Adamos Georgios, Iacovidou Nicoletta, Xanthos Theodoros
National and Kapodistrian University of Athens, Medical School, Athens, Greece.
Hellenic Society of Cardiopulmonary Resuscitation.
Mini Rev Med Chem. 2018;18(6):495-506. doi: 10.2174/1389557517666170707110000.

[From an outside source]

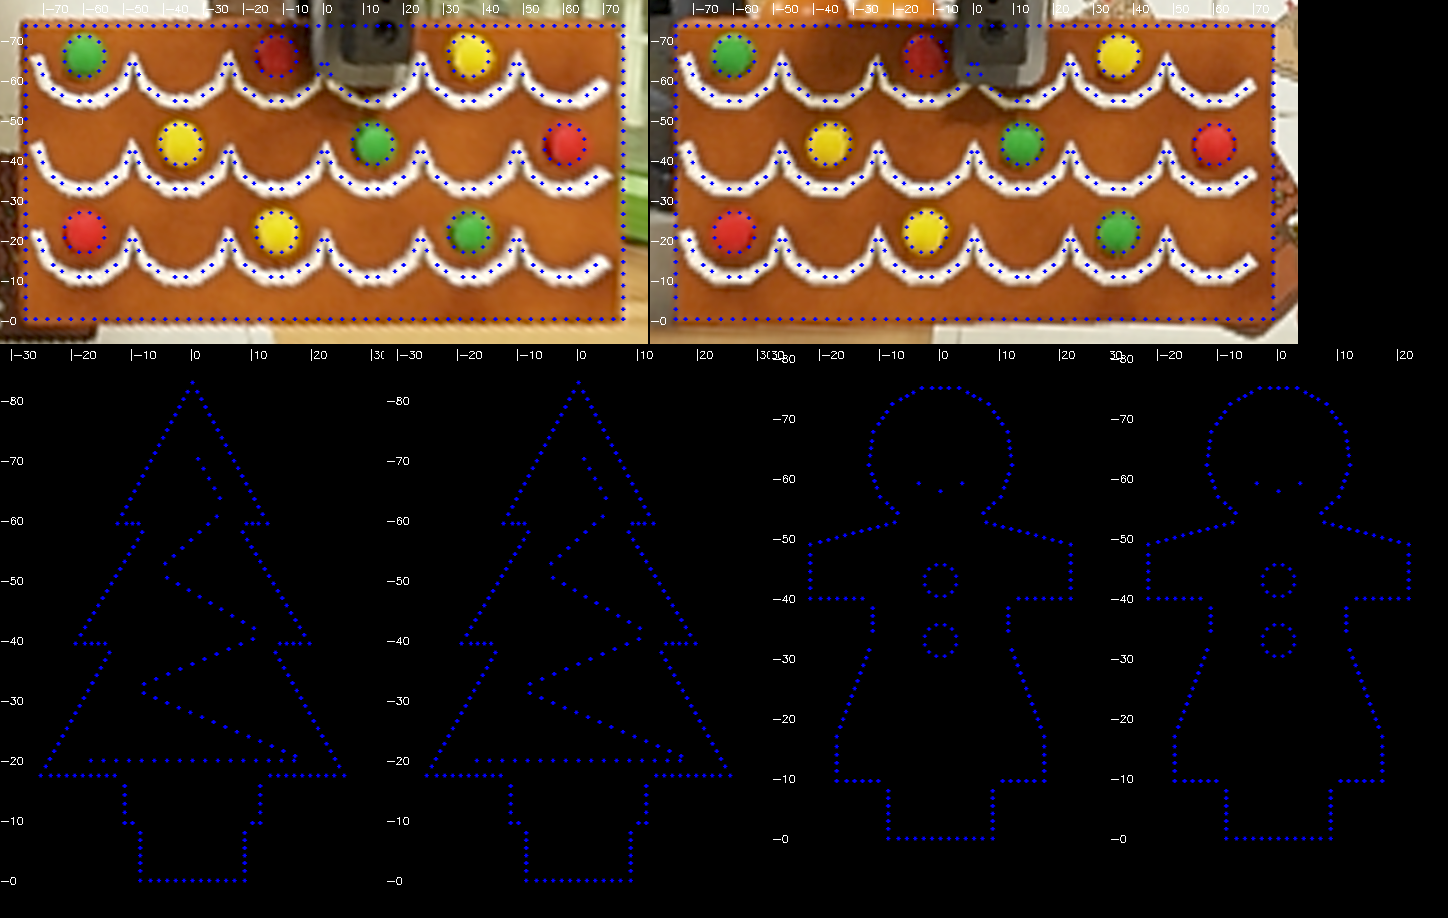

Long QT syndrome (LQTS) is an arrhythmogenic disorder characterized by repolarization abnormalities with a tendency to cause life threatening cardiac events. The first manifestation of the syndrome may be sudden death, therefore, early diagnosis and therapy is of great importance. LQTS can be congenital or acquired. The latter is most commonly seen in hospitalized patients and such individuals have an easily recognizable and reversible precipitating factor (electrolyte disturbances, certain drugs etc.). Congenital LQTS, a less prevalent condition, is considered to be part of the greater family of disorders called channelopathies. Extensive research over the past decade allowed better understanding of the underlying molecular mechanisms and unmasking of the genetic substrate of these patients. Both pharmacological and interventional therapies (left cardiac sympathetic denervation, ICDs) have been used in the treatment of congenital long-QT syndrome. This review will focus solely on the pharmacologic therapy of this potentially lethal inherited disorder summarizing current knowledge regarding b-blocker use, taking into account novel and more targeted approaches such as gene-specific therapy.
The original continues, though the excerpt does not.